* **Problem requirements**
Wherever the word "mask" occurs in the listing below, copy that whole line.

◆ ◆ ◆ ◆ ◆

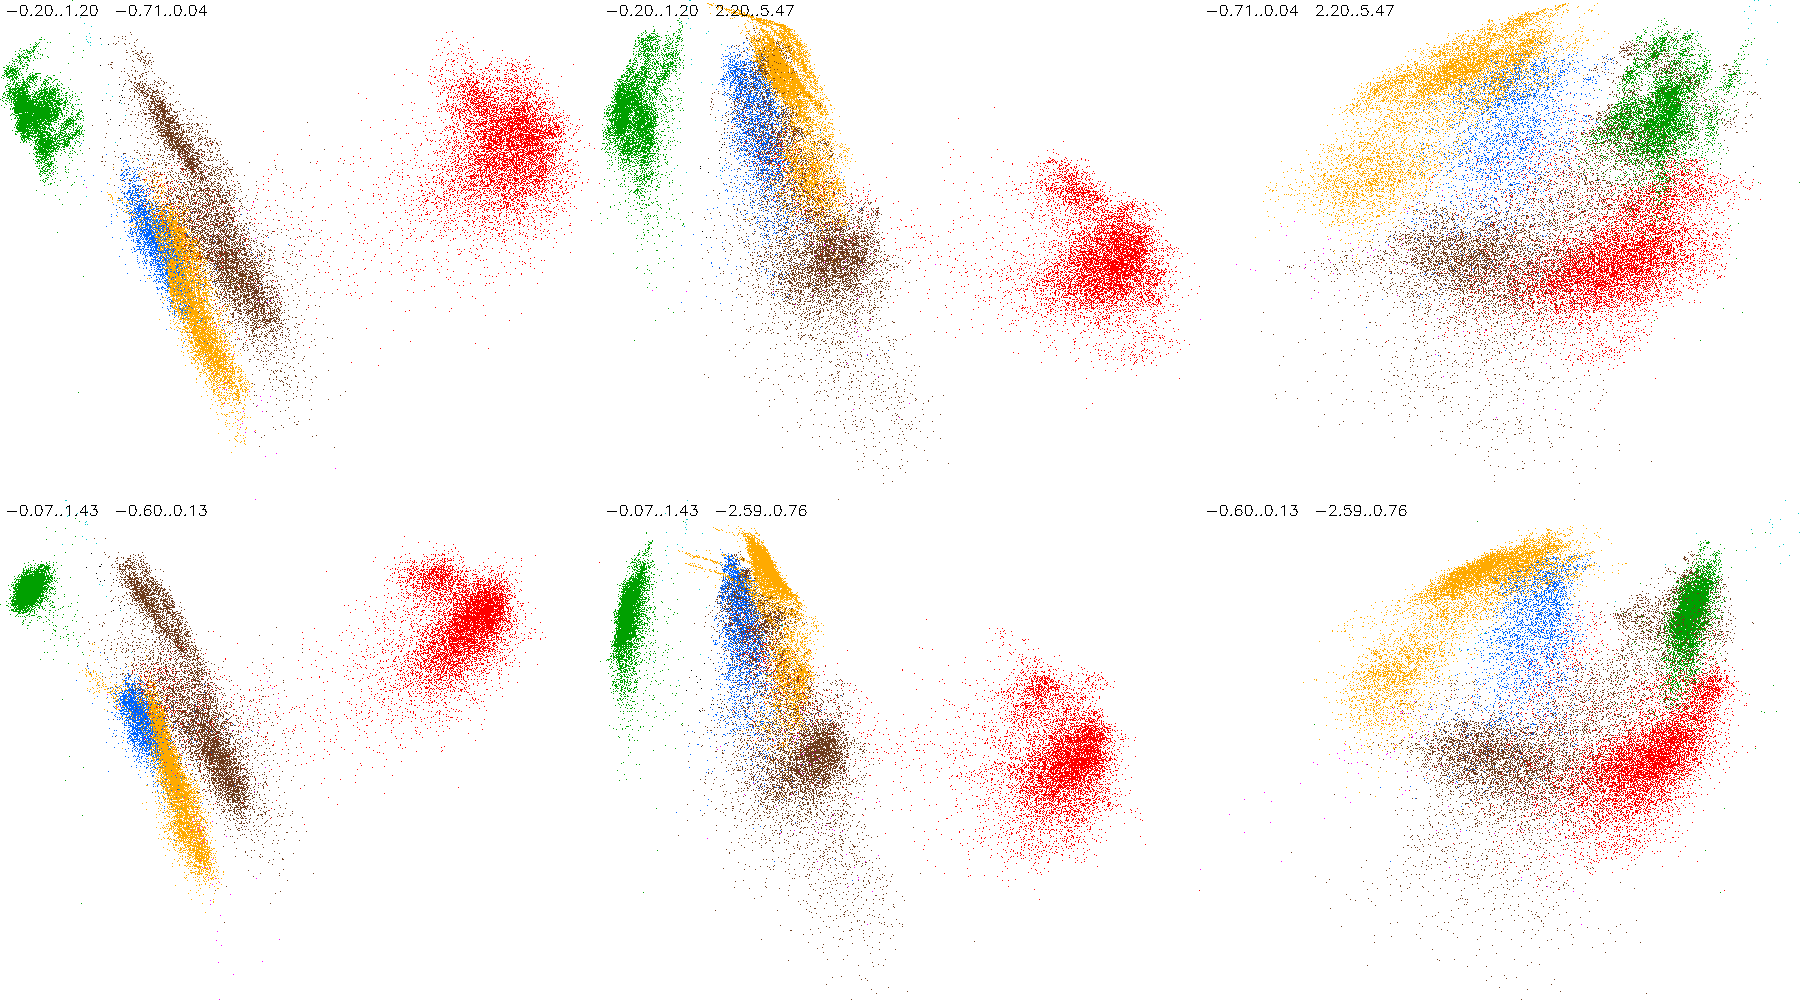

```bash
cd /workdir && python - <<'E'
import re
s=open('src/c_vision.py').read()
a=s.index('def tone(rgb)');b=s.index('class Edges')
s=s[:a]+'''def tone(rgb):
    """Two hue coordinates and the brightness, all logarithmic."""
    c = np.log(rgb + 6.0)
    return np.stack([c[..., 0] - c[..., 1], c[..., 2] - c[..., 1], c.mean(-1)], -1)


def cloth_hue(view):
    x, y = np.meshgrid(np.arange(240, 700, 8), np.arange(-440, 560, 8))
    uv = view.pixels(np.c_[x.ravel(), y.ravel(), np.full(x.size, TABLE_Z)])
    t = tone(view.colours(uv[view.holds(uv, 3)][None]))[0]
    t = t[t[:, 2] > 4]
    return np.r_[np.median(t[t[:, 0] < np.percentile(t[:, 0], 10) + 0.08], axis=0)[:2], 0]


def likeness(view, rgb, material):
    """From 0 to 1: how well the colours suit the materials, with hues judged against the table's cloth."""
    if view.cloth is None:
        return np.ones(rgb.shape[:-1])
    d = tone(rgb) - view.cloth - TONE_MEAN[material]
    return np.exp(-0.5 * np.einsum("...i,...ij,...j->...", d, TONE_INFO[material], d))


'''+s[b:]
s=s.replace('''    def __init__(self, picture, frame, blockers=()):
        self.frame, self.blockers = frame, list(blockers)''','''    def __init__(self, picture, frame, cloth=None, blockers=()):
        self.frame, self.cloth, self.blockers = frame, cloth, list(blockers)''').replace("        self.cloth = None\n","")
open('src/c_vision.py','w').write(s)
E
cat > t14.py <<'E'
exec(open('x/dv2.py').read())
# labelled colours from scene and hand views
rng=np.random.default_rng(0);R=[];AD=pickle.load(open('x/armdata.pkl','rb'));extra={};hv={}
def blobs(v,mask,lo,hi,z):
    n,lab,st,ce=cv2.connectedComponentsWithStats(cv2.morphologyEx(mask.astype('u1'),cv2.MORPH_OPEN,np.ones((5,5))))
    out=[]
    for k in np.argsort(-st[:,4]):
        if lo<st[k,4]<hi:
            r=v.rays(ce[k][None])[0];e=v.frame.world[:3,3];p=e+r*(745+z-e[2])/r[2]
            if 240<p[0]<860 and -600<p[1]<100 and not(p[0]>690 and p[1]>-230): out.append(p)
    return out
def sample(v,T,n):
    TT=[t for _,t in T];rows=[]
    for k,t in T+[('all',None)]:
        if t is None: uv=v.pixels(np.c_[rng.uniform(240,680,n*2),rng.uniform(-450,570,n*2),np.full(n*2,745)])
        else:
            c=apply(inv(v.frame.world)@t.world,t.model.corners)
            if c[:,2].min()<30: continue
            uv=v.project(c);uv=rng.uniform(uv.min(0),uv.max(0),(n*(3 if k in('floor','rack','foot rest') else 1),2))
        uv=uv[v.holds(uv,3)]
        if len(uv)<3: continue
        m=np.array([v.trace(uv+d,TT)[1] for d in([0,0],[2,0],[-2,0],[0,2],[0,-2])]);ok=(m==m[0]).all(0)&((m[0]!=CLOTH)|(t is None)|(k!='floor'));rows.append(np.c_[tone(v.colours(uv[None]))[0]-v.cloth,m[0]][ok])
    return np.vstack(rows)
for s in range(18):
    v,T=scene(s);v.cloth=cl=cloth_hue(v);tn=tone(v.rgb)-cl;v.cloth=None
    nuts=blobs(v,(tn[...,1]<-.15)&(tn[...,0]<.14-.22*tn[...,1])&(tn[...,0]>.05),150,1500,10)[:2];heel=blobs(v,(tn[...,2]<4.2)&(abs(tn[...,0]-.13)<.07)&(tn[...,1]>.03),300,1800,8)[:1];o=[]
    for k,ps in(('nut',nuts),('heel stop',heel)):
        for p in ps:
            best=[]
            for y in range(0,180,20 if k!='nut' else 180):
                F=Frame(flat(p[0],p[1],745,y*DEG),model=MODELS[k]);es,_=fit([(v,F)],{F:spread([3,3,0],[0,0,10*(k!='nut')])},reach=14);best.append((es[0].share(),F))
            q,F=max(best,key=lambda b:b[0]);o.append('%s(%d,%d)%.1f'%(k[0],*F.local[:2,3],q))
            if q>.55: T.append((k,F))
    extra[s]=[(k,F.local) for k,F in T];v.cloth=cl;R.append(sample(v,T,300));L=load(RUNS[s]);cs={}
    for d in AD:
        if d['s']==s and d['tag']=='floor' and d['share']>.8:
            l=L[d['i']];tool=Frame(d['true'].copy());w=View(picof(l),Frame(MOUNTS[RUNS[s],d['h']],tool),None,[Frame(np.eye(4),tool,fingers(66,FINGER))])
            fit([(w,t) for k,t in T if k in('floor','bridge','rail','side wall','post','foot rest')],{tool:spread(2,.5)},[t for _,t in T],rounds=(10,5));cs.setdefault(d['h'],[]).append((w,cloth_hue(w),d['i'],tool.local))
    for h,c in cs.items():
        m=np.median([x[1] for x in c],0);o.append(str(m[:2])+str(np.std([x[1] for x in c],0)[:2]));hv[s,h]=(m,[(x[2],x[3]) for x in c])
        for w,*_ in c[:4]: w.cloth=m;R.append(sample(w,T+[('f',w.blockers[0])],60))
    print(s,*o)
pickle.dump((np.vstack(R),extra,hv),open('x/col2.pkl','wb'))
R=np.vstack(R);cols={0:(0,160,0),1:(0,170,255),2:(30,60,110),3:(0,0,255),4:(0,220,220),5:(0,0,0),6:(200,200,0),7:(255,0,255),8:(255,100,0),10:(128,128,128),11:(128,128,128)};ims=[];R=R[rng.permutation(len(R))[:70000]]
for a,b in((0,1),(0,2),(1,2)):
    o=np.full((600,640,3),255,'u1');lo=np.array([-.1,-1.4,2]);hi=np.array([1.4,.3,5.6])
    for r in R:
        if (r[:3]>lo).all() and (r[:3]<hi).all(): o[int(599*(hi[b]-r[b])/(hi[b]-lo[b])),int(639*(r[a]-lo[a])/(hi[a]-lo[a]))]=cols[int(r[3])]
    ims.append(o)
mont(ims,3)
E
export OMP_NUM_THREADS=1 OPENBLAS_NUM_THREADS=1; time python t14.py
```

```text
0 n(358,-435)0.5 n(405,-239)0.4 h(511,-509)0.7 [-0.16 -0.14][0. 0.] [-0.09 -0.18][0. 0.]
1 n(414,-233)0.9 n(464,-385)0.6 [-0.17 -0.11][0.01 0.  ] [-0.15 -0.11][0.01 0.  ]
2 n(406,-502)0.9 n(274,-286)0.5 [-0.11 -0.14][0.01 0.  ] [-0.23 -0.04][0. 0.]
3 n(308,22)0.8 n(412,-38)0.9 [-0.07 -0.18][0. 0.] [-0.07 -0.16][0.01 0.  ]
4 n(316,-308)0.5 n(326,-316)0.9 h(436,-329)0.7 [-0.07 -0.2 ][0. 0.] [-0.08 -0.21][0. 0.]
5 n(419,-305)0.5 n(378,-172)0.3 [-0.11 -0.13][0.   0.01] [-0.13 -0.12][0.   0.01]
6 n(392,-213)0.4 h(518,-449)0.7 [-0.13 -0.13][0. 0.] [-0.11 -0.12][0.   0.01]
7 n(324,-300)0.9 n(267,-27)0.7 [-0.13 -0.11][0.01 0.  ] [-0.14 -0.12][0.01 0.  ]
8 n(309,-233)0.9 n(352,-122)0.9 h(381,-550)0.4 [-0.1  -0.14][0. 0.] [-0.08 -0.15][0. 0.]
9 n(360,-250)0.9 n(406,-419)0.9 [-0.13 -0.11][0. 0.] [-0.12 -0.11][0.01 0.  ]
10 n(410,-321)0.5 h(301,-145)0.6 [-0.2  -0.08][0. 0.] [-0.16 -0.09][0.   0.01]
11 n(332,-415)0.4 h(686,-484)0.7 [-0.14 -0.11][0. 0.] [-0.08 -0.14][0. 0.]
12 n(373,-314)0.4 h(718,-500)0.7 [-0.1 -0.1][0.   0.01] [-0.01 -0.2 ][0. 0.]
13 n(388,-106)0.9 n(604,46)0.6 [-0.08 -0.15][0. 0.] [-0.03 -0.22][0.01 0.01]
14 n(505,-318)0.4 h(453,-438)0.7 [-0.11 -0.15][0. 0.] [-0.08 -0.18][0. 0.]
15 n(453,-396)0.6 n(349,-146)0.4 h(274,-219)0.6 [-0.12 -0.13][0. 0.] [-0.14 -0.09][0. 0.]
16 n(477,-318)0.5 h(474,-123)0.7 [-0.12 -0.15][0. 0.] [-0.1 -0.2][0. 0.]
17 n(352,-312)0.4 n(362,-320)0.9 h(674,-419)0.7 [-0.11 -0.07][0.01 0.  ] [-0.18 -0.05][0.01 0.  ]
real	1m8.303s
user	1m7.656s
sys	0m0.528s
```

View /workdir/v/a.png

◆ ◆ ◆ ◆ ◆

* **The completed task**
def blobs(v,mask,lo,hi,z):
    n,lab,st,ce=cv2.connectedComponentsWithStats(cv2.morphologyEx(mask.astype('u1'),cv2.MORPH_OPEN,np.ones((5,5))))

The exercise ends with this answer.